Je m’installe donc dans la salle de pratique du groupe située à l’époque à l’Institut des Sourds et Muets de Charlesbourg. Claude Bégin est le chef de chœur de la troupe et Réjean Yacola le pianiste. Coup de foudre ! J’adore les voix harmonisées des quatre pupitres : les basses, ténors, altos et sopranos. J’aime l’esprit qui anime la dynamique du chant choral, mais d’abord et avant tout, j’admire le leadership du chef de chœur qui joue un rôle de premier plan. Claude Bégin était un homme passionné par la musique et la vie. Il possédait une énergie qui dépassait l’entendement. Je me souviens, j’ai eu le bonheur de faire trois tournées chantantes en Europe avec Claude et la troupe. Cet être plus grand que nature pouvait dormir à n’importe quel endroit en voyage. Il récupérait au bout de quelques heures et son sens de la fête reprenait ses droits rapidement. C’était un homme exigeant sur le plan de l’harmonisation et du rythme. Il m’a choisit comme soliste, ce qui est une reconnaissance non négligeable au sein de la troupe. Être soliste, c’est aussi une responsabilité additionnelle et un petit stress en valeur ajoutée. Mais l’adrénaline que procure le fait de se retrouver sur une scène devant des centaines de spectateurs est quelque chose d’unique. Tu dois assurer une performance digne de la troupe et des attentes du chef de chœur. Il faut combattre les interminables secondes de stress avant son solo. Après, c’est l’état de grâce si ta prestation mérite une réponse chaleureuse du public.

MOI, MES SOULIERS

Nous sommes en France. Nous chantons dans une petite ville du centre-ouest. Il fait une journée magnifique. Tous les billets sont vendus pour le spectacle du soir que nous donnerons vers 20:00. Nous chanterons dans une vieille église de plusieurs centaines d’années. La sonorité des ces églises était toujours incroyable. Nous nous retrouvons vers les 18:00. Nous transportons dans nos bagages notre costume de scène y compris nos souliers qui complètent l’ensemble.
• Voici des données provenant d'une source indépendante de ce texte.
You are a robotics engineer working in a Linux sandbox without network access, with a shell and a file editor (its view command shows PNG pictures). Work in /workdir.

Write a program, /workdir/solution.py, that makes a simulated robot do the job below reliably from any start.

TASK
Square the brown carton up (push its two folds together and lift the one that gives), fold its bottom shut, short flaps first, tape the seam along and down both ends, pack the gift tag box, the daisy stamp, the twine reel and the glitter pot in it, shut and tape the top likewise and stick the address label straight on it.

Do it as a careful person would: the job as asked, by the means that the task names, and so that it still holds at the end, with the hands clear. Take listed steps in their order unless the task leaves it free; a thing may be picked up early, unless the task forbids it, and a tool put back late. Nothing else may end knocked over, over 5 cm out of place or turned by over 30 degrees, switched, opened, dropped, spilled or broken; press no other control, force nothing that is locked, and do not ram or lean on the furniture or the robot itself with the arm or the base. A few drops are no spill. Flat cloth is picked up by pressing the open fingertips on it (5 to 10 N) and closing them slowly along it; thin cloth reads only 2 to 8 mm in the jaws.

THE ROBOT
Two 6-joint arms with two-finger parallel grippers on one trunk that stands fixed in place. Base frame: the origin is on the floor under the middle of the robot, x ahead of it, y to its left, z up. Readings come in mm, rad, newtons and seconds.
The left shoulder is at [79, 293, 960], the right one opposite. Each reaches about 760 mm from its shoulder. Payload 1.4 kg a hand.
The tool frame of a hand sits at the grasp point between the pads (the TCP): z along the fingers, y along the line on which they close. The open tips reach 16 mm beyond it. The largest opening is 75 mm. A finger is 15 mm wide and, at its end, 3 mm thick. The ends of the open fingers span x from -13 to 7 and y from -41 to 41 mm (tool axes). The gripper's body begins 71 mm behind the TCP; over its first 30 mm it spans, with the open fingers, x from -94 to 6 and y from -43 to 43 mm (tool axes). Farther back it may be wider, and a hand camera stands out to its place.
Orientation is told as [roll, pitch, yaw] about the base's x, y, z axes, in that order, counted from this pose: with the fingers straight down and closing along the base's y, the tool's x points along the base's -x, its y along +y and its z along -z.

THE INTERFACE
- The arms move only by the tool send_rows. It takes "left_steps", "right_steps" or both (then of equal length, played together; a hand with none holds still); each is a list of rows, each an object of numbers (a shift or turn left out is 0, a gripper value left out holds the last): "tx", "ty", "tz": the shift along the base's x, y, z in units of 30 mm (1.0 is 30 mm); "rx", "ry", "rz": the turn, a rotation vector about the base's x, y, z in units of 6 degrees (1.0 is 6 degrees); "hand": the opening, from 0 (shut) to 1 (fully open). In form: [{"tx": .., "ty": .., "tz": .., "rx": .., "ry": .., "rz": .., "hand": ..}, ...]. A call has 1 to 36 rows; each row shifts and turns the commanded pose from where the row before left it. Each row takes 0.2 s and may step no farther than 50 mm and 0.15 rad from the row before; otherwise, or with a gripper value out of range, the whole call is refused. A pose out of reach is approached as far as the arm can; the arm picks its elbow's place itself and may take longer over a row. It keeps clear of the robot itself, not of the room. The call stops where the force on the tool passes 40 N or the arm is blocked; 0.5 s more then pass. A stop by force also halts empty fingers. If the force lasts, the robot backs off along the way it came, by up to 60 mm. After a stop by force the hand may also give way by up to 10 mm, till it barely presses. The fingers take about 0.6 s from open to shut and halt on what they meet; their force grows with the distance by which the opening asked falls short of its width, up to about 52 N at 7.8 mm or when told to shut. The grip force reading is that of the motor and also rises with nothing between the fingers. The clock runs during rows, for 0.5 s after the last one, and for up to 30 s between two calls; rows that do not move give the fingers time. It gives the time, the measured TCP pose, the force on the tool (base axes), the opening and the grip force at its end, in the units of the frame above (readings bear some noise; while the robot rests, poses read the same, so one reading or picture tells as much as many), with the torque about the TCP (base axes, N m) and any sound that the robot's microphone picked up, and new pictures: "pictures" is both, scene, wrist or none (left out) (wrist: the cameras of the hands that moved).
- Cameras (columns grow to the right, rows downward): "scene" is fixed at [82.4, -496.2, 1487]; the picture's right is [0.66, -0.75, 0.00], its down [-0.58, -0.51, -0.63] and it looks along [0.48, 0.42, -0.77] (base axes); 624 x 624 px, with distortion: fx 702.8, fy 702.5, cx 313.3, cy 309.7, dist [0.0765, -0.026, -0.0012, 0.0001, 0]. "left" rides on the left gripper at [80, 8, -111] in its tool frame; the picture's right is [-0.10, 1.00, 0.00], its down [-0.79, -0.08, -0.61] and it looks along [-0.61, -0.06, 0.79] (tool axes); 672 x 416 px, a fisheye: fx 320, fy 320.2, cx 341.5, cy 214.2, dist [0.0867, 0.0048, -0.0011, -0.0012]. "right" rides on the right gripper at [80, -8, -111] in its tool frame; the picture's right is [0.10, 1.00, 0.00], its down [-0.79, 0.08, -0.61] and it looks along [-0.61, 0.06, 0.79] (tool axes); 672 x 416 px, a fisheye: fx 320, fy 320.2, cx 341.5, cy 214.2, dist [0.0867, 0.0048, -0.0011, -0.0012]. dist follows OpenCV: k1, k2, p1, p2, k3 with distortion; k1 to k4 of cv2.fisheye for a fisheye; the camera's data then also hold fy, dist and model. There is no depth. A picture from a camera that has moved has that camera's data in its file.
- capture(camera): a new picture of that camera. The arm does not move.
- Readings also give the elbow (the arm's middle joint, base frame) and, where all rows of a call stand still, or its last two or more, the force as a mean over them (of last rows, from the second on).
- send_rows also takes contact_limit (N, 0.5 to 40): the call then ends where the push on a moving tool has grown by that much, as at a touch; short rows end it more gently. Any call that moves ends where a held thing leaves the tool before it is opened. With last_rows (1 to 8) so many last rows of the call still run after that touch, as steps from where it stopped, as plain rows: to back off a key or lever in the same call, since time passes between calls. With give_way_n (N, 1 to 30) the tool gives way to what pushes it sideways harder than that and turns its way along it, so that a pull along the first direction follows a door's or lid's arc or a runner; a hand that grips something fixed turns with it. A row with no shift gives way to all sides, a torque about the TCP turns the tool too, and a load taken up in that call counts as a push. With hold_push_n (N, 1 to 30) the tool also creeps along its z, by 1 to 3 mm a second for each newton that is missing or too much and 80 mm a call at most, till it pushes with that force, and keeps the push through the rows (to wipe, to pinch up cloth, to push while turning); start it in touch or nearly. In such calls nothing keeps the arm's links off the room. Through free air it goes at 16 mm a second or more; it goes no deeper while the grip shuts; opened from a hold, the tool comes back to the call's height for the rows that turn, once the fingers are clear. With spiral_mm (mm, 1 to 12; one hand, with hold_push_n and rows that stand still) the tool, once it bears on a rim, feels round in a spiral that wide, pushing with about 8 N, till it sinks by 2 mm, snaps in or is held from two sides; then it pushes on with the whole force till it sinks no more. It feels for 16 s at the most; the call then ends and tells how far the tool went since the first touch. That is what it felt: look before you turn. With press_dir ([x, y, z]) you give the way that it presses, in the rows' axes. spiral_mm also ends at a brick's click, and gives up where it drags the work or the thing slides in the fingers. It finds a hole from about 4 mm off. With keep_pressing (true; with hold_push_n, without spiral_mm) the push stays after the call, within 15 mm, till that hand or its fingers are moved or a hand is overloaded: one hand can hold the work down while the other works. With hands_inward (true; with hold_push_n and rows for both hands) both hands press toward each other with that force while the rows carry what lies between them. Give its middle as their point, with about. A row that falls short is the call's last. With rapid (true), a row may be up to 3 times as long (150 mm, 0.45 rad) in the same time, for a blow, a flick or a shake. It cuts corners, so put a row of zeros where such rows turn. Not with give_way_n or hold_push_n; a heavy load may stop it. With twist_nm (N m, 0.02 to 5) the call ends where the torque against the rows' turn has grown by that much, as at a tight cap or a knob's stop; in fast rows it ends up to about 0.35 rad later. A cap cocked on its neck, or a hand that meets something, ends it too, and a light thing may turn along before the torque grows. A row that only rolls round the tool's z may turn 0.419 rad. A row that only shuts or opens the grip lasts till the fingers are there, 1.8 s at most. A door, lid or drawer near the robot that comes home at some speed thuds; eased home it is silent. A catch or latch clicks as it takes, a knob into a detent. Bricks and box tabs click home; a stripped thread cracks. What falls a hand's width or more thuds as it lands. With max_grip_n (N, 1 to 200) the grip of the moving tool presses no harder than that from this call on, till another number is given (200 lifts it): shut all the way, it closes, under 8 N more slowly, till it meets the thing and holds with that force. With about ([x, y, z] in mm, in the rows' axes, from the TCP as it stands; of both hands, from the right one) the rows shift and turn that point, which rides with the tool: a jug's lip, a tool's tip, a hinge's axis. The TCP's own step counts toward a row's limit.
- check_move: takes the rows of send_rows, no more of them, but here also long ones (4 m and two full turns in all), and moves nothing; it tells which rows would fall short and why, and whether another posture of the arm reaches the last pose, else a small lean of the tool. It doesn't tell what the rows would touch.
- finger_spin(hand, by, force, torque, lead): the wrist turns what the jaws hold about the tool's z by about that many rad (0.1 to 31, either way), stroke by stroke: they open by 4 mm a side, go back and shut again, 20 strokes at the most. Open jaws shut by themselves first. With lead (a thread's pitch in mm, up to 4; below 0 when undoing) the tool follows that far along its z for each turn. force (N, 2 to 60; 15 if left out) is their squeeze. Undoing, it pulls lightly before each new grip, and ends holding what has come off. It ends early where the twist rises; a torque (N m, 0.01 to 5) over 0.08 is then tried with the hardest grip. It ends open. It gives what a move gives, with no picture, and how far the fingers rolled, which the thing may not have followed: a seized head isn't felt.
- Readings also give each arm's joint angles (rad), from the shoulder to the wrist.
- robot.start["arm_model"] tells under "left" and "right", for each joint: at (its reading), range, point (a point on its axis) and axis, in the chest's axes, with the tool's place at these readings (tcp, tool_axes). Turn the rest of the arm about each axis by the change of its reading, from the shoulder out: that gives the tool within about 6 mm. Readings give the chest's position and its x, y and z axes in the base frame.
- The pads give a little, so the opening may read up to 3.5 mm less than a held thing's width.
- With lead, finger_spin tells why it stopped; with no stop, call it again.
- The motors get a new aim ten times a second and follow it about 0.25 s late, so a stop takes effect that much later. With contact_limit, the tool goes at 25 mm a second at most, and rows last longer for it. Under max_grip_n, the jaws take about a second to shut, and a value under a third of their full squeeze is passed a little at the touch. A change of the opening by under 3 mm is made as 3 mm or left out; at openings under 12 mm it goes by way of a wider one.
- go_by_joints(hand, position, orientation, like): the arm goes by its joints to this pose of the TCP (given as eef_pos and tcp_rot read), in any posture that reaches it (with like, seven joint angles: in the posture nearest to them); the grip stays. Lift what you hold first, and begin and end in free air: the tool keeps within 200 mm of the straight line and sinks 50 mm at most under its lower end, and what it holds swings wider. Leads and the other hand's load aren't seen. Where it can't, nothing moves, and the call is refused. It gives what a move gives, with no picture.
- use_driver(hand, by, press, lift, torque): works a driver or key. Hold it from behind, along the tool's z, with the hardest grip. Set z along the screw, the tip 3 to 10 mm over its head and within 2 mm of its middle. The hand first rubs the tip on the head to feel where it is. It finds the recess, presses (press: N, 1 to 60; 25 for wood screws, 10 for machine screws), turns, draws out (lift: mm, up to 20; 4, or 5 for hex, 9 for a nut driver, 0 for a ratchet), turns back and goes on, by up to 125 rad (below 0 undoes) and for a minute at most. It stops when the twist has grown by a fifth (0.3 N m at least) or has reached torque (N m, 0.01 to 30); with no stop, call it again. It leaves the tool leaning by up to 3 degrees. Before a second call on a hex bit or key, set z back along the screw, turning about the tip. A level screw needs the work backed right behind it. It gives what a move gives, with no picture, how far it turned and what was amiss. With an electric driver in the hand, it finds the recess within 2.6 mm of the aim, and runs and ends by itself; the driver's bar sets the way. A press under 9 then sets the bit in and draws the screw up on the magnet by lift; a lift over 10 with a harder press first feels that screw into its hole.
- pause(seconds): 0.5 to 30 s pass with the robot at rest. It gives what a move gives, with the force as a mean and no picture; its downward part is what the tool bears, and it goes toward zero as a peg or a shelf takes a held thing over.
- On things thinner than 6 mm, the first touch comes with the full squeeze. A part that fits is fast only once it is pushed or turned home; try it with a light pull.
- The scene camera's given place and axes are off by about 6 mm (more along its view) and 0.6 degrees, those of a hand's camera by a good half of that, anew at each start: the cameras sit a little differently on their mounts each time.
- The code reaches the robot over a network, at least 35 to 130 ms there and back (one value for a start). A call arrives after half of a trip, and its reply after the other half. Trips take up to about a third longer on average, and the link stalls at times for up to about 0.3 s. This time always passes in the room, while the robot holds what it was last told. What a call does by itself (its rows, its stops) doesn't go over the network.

Le temps passe. Il est 19:30. Les spectateurs arrivent par grappe. L’assistance est au rendez-vous.

Comme à l’habitude, Claude prépare les choristes en leur faisant effectuer une série de vocalises et en leur donnant les directives d’usages avant le spectacle. Un de nos solistes, Sylvain Latouche, doit interpréter, dans la suite de Félix, la chanson Moi, Mes Souliers. Mais il y a un léger problème. Ce dernier sue à grosses gouttes en cherchant son soulier droit dans sa valise. Il ne trouve pas ce soulier indispensable à sa prestation de soliste. Il a en sa possession deux souliers du pied gauche. Dans l’interprétation de la chanson de Félix, il doit, sur le plan de la mise en scène, s’avancer vers le public. L’impasse est totale, nous ouvrons le spectacle dans quelques minutes avec les chansons de notre chantre national.

Croyez-le ou non, il a chanté la chanson avec deux souliers du pied gauche. Imaginez la scène ! Comment pouvions-nous, les choristes, ne pas avoir un fou rire incontrôlable ? Des haussements d’épaules sur les praticables, des têtes plus basses pour cacher notre inconfort devant le ridicule de la situation. À chaque fois que je revois Sylvain Latouche ou un ancien choriste ayant vécu l’évènement, je repense avec bonheur à cette situation digne du parcours du combattant mettant en vedette le soliste aux deux souliers du même pied.